Maryam Radjavi demande à la communauté internationale de faire arrêter les exécutions et de faire libérer les prisonniers pour éviter une tragédie humanitaire

L’Organisation des Moudjahidine du peuple d’Iran (OMPI / MEK) a annoncé le lundi 20 avril 2020 que le nombre de décès dus au coronavirus dans 294 villes d’Iran a dépassé les 32.800. Le nombre de victimes dans les provinces de Téhéran est de 5550, de Khorassan-Razavi 2595, de Mazandaran 2170, de Khouzistan 1450, d’Azerbaïdjan de l’est 1 240, d’Azerbaïdjan de l’ouest 990, de Lorestan 738, de Markazi 510, de Bouchehr 250, et de Kohguilouyeh-Boyer-Ahmad 185.

Selon les rapports du personnel médical et des témoins oculaires dans les hôpitaux ainsi que des responsables des cimetières, le nombre de cas positifs et de décès à Oroumieh, Boukan, Sardacht et Piranchahr a augmenté ces derniers jours. Le personnel du cimetière d’Oroumieh, qui travaille 24 heures sur 24, 7 jours sur 7, est soumis à une forte pression. À Tabriz, de nombreux patients sont morts chez eux. Sur la base des instructions officielles, plusieurs médecins ont délivré des certificats d’inhumation citant des causes autres que le coronavirus. Il existe plusieurs exemples où ils n’ont même pas informé le ministère de la Santé. Ces deux derniers jours, au moins 30 personnes ont été enterrées de la même manière à Tabriz. Les hôpitaux Razi et Imam Reza, Shohada et Sina de Tabriz sont remplis de patients atteints de coronavirus. Les gens craignent qu’avec l’ouverture de la circulation inter-régionale, le nombre de malades et de décès n’augmente de manière significative.

Selon les médecins de Chiraz, le nombre de victimes du coronavirus dans la ville a récemment augmenté, et des dizaines de personnes sont mortes à l’hôpital Ali Asghar.

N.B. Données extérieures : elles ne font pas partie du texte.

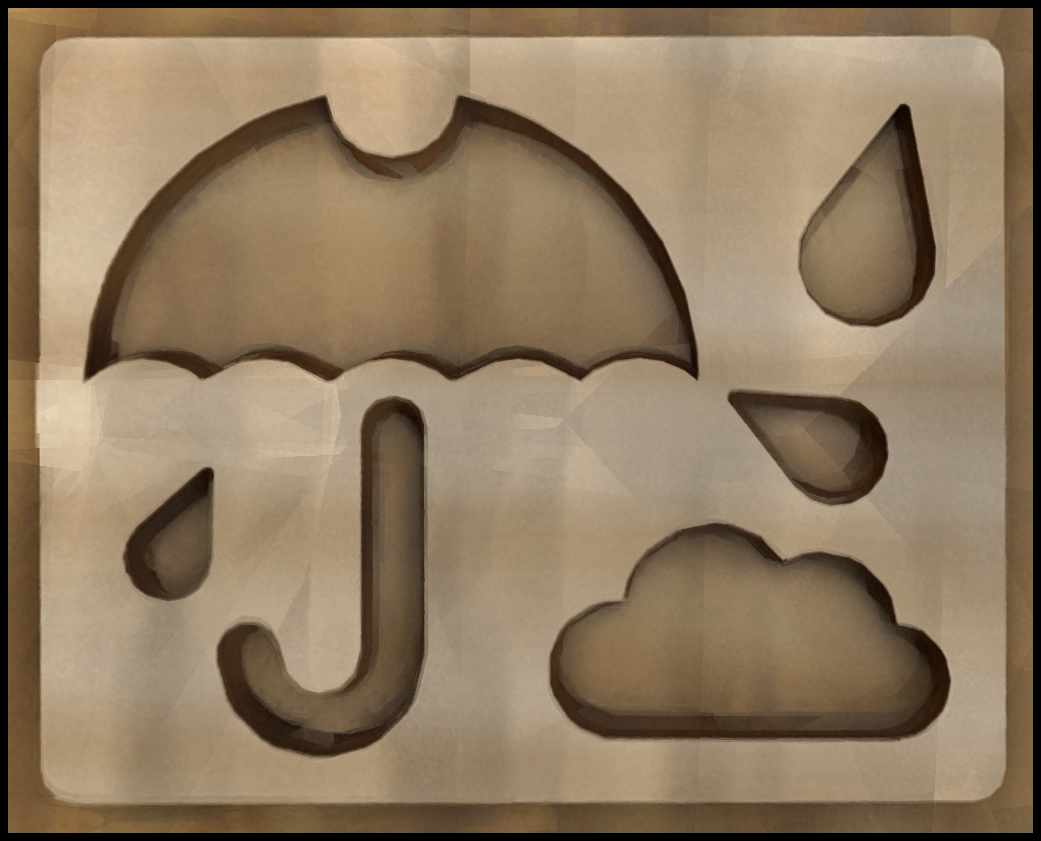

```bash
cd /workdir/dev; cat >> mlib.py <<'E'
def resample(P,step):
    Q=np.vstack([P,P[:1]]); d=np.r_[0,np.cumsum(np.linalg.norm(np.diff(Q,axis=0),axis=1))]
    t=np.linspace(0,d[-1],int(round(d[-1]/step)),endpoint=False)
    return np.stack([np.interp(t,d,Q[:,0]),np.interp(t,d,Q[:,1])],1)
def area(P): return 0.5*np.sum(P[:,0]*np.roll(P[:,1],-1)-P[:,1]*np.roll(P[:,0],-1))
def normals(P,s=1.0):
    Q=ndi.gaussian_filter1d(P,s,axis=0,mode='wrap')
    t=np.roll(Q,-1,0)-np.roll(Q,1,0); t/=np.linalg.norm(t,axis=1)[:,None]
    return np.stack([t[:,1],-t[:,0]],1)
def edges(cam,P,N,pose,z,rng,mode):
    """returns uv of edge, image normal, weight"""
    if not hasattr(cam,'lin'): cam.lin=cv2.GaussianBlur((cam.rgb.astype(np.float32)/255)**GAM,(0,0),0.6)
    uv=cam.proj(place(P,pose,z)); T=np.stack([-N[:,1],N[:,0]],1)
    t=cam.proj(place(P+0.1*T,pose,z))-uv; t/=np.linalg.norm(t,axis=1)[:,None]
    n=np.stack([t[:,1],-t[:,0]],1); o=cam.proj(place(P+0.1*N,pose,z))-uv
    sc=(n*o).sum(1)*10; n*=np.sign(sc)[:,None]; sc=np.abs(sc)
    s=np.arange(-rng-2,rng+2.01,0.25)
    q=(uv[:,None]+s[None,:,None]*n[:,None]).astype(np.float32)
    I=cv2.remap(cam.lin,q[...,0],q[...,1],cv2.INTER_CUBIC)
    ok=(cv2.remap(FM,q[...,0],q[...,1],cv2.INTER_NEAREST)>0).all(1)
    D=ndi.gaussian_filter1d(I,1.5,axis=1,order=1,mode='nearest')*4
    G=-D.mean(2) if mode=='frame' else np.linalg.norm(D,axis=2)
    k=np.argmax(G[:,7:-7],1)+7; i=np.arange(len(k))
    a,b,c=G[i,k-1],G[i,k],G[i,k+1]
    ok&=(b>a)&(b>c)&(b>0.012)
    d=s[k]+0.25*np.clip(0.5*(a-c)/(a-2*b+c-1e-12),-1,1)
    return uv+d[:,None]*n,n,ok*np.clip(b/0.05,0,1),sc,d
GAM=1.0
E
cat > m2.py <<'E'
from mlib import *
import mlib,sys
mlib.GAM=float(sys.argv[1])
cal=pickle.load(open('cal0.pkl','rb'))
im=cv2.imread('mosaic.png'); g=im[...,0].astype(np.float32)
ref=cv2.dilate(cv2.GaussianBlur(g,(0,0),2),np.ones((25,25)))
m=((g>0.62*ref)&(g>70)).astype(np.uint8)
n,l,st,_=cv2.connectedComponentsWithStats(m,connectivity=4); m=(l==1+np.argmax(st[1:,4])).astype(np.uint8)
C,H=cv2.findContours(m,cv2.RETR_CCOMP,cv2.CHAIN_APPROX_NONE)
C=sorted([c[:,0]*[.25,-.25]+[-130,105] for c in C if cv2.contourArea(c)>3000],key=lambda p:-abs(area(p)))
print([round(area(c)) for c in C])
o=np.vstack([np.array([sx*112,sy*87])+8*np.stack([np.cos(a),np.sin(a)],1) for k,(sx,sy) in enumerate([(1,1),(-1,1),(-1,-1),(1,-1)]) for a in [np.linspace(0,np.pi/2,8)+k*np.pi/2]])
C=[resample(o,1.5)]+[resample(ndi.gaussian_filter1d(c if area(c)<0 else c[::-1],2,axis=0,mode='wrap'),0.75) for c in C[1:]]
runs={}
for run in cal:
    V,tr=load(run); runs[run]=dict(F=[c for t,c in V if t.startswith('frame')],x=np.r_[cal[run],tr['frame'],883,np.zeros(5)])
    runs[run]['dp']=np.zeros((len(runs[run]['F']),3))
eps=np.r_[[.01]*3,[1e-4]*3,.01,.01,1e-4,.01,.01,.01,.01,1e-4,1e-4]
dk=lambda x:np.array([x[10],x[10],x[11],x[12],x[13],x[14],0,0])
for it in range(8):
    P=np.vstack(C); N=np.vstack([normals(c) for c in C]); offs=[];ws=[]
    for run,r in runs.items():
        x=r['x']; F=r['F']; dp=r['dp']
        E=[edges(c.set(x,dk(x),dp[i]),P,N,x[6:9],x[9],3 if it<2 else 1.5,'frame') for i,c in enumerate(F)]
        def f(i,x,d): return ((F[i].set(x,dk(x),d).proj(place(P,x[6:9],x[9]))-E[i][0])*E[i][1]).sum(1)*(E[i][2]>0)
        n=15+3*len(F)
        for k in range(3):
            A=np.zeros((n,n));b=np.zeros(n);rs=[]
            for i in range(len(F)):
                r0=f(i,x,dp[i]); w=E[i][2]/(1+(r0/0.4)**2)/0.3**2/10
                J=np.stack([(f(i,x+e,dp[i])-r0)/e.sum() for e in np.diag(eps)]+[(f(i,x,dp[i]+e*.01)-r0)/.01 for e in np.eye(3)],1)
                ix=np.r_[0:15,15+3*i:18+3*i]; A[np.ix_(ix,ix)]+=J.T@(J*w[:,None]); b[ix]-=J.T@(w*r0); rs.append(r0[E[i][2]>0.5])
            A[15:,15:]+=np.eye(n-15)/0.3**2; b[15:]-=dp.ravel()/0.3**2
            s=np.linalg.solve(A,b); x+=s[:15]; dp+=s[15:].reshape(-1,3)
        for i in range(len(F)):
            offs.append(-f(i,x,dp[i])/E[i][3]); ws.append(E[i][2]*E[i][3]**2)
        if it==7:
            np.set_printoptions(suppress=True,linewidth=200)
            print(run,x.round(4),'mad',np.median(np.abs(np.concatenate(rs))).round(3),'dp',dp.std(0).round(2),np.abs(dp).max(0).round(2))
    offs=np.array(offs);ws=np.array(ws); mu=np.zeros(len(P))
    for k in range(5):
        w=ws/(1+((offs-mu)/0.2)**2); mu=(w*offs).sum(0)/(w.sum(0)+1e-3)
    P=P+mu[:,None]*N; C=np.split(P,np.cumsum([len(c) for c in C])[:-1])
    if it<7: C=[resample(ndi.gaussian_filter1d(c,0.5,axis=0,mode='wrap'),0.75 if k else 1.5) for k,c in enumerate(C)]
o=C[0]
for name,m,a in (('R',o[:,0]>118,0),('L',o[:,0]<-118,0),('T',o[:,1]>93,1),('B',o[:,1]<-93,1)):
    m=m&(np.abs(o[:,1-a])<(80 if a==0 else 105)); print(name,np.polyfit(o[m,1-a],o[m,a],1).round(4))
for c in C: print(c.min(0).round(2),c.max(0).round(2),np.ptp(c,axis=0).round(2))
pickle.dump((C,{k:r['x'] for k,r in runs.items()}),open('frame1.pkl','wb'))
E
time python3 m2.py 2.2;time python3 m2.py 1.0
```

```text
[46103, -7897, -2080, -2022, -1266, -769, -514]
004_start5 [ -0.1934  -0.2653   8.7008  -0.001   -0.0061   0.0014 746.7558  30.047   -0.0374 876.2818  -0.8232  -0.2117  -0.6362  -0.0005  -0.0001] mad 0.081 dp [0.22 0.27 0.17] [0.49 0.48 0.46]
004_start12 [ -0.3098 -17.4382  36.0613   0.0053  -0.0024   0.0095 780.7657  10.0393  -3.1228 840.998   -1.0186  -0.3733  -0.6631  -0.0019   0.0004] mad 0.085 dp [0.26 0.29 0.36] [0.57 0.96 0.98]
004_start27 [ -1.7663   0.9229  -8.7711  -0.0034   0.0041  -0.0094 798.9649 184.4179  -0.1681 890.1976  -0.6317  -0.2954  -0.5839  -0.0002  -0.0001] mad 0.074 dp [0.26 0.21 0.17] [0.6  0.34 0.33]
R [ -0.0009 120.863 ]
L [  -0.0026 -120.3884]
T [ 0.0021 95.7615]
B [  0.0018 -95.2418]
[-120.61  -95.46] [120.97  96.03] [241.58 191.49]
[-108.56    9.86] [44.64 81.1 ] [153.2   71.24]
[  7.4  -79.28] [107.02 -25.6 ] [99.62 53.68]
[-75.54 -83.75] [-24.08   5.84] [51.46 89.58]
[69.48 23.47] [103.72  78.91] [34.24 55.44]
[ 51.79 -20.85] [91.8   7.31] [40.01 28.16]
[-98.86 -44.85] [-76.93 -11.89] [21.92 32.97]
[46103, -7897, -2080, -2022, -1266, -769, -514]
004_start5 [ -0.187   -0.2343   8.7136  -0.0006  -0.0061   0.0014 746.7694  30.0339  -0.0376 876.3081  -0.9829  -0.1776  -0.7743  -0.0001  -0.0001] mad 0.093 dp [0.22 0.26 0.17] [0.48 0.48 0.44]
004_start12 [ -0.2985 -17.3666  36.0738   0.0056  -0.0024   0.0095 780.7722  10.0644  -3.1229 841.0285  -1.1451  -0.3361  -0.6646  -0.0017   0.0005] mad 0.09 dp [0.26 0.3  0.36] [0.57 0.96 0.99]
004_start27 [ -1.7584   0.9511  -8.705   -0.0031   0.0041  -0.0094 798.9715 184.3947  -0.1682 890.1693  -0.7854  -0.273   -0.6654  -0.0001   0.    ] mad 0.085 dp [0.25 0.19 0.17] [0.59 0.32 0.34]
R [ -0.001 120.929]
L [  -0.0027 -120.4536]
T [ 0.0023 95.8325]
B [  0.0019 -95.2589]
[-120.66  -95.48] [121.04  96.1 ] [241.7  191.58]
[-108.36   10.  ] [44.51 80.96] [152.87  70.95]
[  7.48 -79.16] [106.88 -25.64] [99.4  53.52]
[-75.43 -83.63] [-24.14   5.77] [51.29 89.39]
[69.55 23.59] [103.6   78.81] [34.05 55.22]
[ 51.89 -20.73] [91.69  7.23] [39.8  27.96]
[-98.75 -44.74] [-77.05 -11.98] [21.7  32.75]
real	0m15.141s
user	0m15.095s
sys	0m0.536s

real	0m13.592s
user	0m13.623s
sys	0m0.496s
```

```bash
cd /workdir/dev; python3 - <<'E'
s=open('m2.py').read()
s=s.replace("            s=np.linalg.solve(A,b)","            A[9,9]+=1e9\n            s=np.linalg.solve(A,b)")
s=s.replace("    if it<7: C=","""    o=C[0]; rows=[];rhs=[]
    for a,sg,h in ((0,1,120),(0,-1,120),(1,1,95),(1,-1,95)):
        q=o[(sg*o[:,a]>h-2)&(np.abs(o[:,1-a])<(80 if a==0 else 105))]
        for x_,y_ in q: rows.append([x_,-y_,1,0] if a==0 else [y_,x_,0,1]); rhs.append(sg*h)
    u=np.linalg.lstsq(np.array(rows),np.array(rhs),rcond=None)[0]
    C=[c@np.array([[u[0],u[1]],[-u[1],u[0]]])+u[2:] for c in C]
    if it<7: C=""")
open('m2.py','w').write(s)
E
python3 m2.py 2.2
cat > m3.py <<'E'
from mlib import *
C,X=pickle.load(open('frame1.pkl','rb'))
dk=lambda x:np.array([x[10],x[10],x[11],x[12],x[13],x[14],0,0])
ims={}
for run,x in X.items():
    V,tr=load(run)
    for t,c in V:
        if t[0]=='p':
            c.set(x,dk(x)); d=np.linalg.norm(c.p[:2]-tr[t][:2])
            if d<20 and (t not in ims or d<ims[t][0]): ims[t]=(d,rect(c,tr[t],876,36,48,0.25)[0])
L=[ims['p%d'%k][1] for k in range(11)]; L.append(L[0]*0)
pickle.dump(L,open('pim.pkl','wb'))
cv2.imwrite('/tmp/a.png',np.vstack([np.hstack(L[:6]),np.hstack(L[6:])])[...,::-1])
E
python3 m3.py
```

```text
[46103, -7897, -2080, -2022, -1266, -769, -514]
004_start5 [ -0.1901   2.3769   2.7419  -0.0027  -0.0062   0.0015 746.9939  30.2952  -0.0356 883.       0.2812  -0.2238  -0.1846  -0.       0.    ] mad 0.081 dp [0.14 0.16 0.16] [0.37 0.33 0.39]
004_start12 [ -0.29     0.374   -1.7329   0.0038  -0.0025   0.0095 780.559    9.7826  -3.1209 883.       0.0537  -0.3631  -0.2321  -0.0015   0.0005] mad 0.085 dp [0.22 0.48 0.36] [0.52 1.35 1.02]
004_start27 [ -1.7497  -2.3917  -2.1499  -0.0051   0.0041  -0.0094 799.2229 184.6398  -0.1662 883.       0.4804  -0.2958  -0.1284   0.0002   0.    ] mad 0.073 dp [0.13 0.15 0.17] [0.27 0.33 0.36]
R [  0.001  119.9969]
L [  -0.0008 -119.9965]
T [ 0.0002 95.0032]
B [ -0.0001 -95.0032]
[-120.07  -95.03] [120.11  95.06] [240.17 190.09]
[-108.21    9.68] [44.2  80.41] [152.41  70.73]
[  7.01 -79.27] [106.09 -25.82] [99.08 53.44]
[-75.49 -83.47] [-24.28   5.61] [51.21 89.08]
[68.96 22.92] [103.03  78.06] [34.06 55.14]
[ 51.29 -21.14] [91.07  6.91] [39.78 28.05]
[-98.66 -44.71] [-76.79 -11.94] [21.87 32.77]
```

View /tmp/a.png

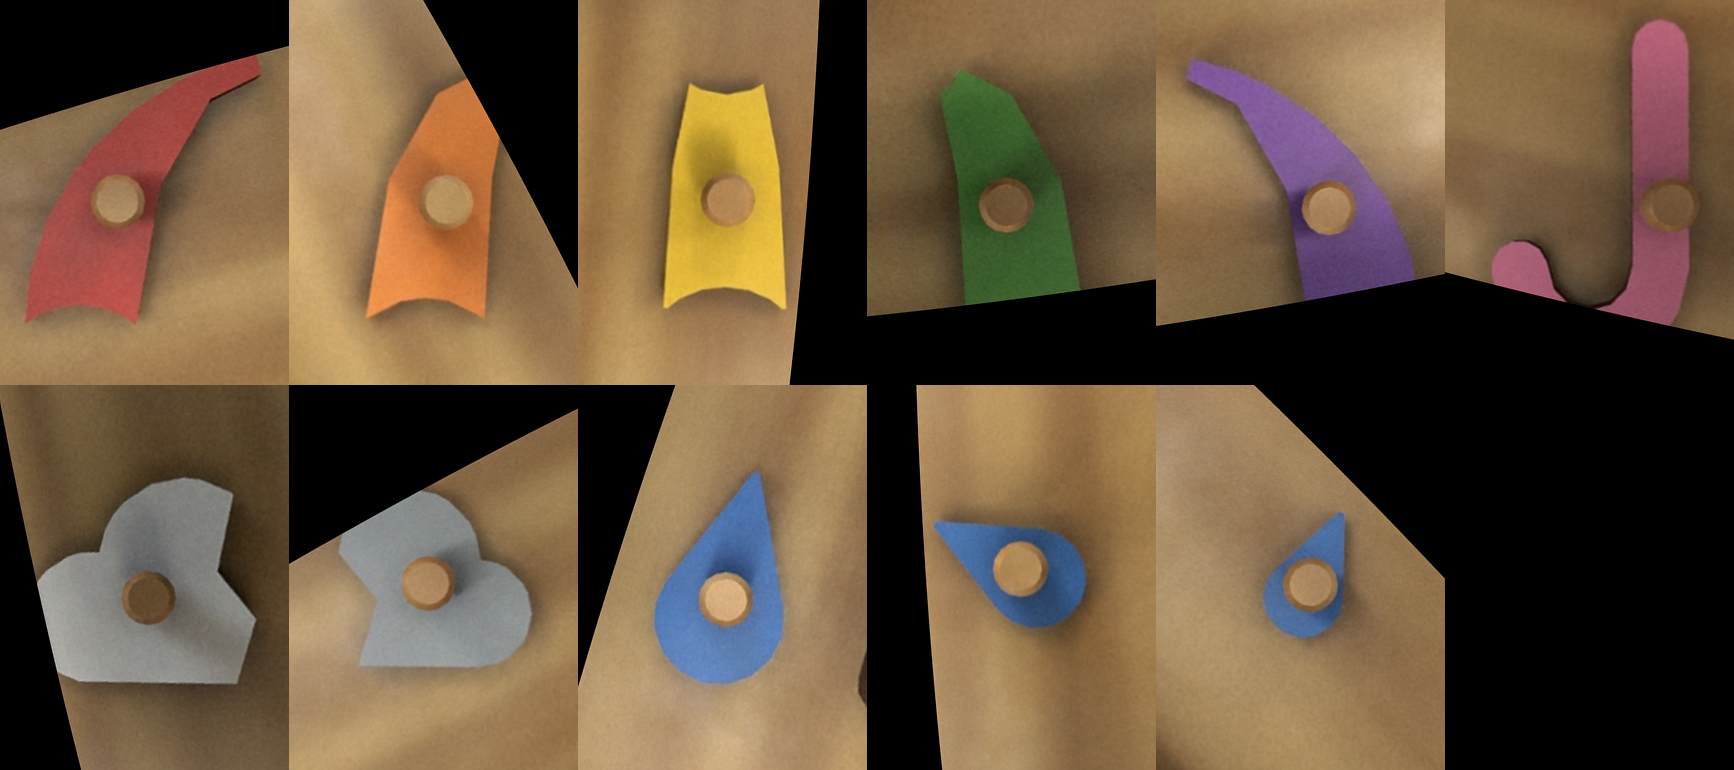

Pendant ce temps, les craintes de soulèvements populaires et les appels au gouvernement pour qu’il utilise les importants avoirs contrôlés par Ali Khamenei et les pasdarans se multiplient. Aujourd’hui, Parvaneh Salahshouri, une députée du Majlis, a déclaré à l’agence officielle ILNA : « il faudrait rendre clair si des institutions comme la Fondation des déshérités dont le nom représente les nécessiteux et les pauvres, sont prêtes à faire quelque chose pour ces secteurs (…) Il ne reste presque rien des croyances religieuses car nous n’appliquons pas les décrets et les valeurs religieuses aujourd’hui. Dans les circonstances actuelles, les élites dirigeantes doivent offrir au peuple tout ce qu’elles possèdent. Bien sûr, les biens publics ne se limitent pas aux réserves de l’État ; il existe des entreprises aux revenus énormes qui ne sont supervisées par aucune autorité. M. Naghavian a déclaré un jour dans une interview que ces entreprises détenaient 60 % du budget du pays. Si cela s’avère exact, alors nous au
rions dû y penser plus tôt. »

Aujourd’hui, le quotidien officiel Mostaghel a écrit : « à maintes reprises, ce qui est venu à l’esprit des gens et des autorités, c’est pourquoi les entités riches qui ne sont pas sous contrôle gouvernemental ne sont pas utilisées ? Si les hauts responsables le décident, ces entités peuvent facilement, et avec une grande rapidité, vaincre le coronavirus et prévenir la crise qui pourrait engloutir le pays et le régime si la situation actuelle continue (…) Des difficultés et une crise bien plus grave que celles de novembre 2019 (le soulèvement) pourraient émerger, ce qui s’avérerait bien plus difficile à contenir qu’auparavant. » Le quotidien ajoute : « les décideurs politiques du pays, qu’ils soient au gouvernement ou à la direction, s’ils sont soucieux de protéger le système et la réputation de la République islamique, devraient utiliser les capacités de ces entités pour contenir la récession, dans leur propre intérêt et celui du peuple ! »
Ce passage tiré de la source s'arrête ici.